Part of the explanation for the theatrics -- long waits, dramatic midnight appearances -- may be a legitimate security concern. The nocturnal visits can also be explained by Marcos's reported insomnia. But his antics also seem calculated to make for good copy. He tells different stories about his past during each interview.

For example, Marcos told us that during the Vanity Fair interview the week before he had invented stories about his early years. "I told them that I became a revolutionary because my parents had a bad divorce," he joked. "I told them a whole bunch of lies that I don't remember right now." (In fact he told them just the opposite -- that he had a normal childhood and home life in northern Mexico.)

Marcos has said that he learned military strategy by reading CIA manuals, but he is less forthcoming about how he mastered the fine art of media relations. What is clear is that he began cultivating favorable press the moment the Zapatista uprising began. After the Zapatistas marched into San Cristobal, virtually unopposed, on January 1, Marcos called out to Mexican journalists by name and invited them to take his picture (how he recognized them after supposedly spending a decade in the jungle remains a mystery). Within the first two months, he had granted extensive interviews to a number of publications, including the Mexican dailies La Jornada and El Financiero, and The New York Times. "We did not go to war on January 1 to kill or have them kill us," Marcos was quoted in the Times as saying. "We went to make ourselves heard."

In July, Marcos sent a facetious communiqu6 in which he both mocked journalists and revealed his knowledge of their trade: "Everything You Wanted to Know About El Sup [Marcos's nickname] But Were Afraid to Ask." It supplies reporters with a format and multiple choices for their pieces on the subcommander. "At last we arrived at (a valley/a forest/a clearing/a bar/a Metro station/a pressroom)," the communique says at one point. "There we found (El Sup/a transgressor of the law/a ski mask with a pronounced nose/a professional of violence). His eyes are (black/coffee/ green/blue/red/honey-colored/oatmeal colored/yogurt-colored/granola-col ored). He lit his pipe while he sat on a (rocking chair/swivel chair/throne . . .).
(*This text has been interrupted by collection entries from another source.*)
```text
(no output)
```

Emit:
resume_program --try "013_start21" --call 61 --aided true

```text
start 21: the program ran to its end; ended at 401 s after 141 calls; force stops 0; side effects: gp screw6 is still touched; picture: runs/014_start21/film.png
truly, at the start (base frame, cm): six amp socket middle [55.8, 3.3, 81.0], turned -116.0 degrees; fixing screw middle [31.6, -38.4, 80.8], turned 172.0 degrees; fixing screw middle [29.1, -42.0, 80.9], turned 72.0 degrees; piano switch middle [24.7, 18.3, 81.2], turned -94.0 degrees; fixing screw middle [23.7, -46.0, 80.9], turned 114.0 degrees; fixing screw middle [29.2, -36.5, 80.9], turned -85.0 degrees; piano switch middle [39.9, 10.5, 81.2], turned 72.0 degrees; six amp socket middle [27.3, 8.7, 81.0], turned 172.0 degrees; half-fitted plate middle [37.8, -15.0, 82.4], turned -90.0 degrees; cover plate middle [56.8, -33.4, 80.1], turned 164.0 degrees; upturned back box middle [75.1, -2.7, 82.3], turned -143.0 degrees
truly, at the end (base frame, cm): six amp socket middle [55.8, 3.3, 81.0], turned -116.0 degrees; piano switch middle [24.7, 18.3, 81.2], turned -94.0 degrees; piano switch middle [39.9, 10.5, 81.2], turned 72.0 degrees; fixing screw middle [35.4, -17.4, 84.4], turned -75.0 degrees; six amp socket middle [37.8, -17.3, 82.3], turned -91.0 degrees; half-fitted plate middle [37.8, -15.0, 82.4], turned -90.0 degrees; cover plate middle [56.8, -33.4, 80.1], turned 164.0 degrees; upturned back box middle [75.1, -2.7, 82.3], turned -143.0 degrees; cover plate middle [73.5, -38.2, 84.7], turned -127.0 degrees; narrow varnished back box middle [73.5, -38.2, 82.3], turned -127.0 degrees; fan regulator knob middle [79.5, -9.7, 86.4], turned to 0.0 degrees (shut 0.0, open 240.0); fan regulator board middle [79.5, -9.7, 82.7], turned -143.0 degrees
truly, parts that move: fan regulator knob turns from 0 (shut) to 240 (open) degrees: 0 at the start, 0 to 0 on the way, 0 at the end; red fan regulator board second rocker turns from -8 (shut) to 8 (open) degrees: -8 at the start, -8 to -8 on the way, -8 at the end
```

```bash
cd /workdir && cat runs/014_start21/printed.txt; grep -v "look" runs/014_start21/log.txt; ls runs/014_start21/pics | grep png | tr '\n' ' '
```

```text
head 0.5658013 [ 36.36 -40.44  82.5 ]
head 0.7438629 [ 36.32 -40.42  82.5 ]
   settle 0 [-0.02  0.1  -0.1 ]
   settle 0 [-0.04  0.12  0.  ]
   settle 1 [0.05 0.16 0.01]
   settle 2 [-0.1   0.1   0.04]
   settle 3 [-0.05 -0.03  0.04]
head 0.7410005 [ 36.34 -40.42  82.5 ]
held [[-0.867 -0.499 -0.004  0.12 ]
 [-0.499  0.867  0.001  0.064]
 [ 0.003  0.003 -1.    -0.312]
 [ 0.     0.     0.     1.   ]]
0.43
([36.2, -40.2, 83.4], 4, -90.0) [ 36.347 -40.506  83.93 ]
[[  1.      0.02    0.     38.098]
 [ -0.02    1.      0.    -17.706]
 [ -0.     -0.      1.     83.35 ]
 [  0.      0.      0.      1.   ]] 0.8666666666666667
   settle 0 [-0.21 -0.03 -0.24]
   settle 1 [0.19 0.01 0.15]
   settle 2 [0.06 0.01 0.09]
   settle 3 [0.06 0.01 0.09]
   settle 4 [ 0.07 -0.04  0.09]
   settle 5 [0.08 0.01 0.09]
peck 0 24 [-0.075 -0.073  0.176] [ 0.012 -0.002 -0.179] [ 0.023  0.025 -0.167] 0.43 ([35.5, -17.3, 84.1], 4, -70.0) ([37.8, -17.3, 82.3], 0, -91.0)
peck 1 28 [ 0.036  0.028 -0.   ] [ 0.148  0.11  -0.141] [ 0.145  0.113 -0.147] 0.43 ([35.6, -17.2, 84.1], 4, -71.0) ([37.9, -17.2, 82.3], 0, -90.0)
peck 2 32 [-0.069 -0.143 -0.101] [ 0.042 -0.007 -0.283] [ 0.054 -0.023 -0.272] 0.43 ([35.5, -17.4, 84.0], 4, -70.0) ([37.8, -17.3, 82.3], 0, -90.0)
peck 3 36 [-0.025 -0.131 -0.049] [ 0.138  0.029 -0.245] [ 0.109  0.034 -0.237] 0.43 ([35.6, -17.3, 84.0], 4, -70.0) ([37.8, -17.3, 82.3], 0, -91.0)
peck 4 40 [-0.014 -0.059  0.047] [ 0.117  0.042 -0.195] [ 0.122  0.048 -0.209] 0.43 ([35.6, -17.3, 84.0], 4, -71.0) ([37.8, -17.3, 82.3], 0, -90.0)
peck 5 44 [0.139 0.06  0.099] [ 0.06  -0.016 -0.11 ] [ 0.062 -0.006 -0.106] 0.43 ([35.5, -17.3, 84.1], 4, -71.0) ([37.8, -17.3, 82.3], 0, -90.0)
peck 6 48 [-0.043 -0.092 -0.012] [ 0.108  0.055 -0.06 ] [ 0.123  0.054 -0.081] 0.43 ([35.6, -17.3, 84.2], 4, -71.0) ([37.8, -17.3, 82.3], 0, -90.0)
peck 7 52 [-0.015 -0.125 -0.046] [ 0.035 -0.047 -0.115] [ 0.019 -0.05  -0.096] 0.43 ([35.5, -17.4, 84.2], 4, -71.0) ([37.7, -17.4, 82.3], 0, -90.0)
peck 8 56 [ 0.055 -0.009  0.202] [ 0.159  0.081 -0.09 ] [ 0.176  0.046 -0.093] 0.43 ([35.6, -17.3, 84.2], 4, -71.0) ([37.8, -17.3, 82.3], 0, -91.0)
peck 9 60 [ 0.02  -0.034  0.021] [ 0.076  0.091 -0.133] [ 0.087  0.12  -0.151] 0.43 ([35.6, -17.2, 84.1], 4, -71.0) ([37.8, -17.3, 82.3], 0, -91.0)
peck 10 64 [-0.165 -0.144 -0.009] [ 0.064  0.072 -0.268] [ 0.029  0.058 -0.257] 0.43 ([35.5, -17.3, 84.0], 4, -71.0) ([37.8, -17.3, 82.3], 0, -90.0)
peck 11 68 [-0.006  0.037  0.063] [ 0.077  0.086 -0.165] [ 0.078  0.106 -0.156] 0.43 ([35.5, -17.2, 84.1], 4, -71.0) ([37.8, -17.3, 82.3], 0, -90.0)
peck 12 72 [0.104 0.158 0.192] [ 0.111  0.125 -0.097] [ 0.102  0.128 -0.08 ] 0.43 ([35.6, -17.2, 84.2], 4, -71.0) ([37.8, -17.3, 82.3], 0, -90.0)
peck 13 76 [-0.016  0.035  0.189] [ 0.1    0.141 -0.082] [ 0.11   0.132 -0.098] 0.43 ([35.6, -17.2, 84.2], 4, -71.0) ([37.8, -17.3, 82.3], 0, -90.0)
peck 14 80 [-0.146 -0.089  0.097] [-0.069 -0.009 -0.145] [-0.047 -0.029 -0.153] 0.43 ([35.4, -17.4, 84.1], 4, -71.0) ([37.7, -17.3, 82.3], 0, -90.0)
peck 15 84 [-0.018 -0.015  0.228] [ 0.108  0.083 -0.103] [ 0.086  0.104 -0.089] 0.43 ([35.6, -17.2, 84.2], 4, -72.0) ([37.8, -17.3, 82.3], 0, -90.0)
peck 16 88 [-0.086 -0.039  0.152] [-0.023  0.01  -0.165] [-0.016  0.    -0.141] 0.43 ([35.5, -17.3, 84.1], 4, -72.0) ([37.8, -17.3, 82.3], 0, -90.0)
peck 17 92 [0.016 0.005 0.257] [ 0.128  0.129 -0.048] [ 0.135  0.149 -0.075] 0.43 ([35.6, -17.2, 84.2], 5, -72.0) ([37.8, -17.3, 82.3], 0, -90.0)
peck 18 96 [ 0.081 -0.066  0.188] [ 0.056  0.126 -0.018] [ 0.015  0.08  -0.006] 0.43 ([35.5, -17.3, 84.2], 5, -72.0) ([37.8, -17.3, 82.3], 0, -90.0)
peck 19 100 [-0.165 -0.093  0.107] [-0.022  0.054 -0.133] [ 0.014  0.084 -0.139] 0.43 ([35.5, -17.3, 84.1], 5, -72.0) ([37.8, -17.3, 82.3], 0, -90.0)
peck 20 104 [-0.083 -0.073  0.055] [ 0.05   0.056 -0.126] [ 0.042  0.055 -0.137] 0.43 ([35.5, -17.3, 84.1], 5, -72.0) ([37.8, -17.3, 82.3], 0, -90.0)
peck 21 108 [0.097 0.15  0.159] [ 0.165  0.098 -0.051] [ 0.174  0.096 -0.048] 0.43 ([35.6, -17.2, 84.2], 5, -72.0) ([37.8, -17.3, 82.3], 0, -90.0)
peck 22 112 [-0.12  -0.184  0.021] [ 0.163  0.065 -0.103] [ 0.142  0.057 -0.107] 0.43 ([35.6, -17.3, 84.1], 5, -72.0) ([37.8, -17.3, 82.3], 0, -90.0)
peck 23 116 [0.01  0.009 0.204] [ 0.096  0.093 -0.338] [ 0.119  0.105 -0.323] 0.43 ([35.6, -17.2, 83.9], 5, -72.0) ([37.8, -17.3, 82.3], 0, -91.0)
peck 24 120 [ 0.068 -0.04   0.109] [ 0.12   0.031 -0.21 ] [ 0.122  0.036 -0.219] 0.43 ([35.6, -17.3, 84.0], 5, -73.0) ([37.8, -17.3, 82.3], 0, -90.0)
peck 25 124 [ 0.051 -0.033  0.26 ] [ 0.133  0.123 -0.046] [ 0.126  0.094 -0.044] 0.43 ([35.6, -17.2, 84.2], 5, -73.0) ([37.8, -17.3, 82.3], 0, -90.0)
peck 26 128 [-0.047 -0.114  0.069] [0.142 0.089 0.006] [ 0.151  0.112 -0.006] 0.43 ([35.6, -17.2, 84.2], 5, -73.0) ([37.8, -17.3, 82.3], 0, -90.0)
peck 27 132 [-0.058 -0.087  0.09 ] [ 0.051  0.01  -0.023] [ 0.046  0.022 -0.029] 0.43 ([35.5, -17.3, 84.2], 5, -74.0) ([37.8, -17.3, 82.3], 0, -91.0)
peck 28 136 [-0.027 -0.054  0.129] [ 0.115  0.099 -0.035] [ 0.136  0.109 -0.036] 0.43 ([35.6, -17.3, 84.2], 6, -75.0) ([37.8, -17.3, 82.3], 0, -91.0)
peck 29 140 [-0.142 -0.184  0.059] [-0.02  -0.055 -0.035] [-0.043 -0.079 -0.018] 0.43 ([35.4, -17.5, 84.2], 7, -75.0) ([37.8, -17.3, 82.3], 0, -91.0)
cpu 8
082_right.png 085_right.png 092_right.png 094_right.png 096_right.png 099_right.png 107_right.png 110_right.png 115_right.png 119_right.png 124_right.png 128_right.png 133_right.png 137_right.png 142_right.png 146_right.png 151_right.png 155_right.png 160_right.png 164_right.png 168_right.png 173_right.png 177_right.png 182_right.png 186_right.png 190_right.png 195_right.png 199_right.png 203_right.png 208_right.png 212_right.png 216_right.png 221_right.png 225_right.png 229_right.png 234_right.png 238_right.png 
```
But while Marcos pretends to be tired of the ceaseless interviews, he also seems to accept that entertaining journalists is part of his job. Every positive story written about Marcos or the Zapatistas raises the political cost of a Mexican army assault on the ragtag rebels. Good press -- in Mexico and in the U.S. -- is the Zapatistas' strongest defense.

Marcos's decidedly informal approach to interviews has occasionally gotten him in trouble. When he joked with a San Francisco Chronicle reporter that he had been fired from a restaurant in San Francisco for being gay, the Mexican press ran headlines claiming that Marcos had "admitted" that he was homosexual. (While the Chronicle article suggested that Marcos was joking, its pull quote did not.)

Marcos's response was interesting. The story could not be literally true, he asserted, because he was not a real person, but a myth. "Marcos is gay in San Francisco," noted a communique the subcommander penned in response to the controversy, "[He is] black in South Africa, an Asian in Europe, a Chicano in San Ysidro, an anarchist in Spain, a Palestinian in Israel . . . a pacifist in Bosnia, a housewife alone on a Saturday night in any neighborhood in any city in Mexico . . . a single woman on the Metro at 10 P.M.

"Marcos is all the exploited, marginalized, and oppressed minorities, resisting and saying, "Enough,'" the communique concluded.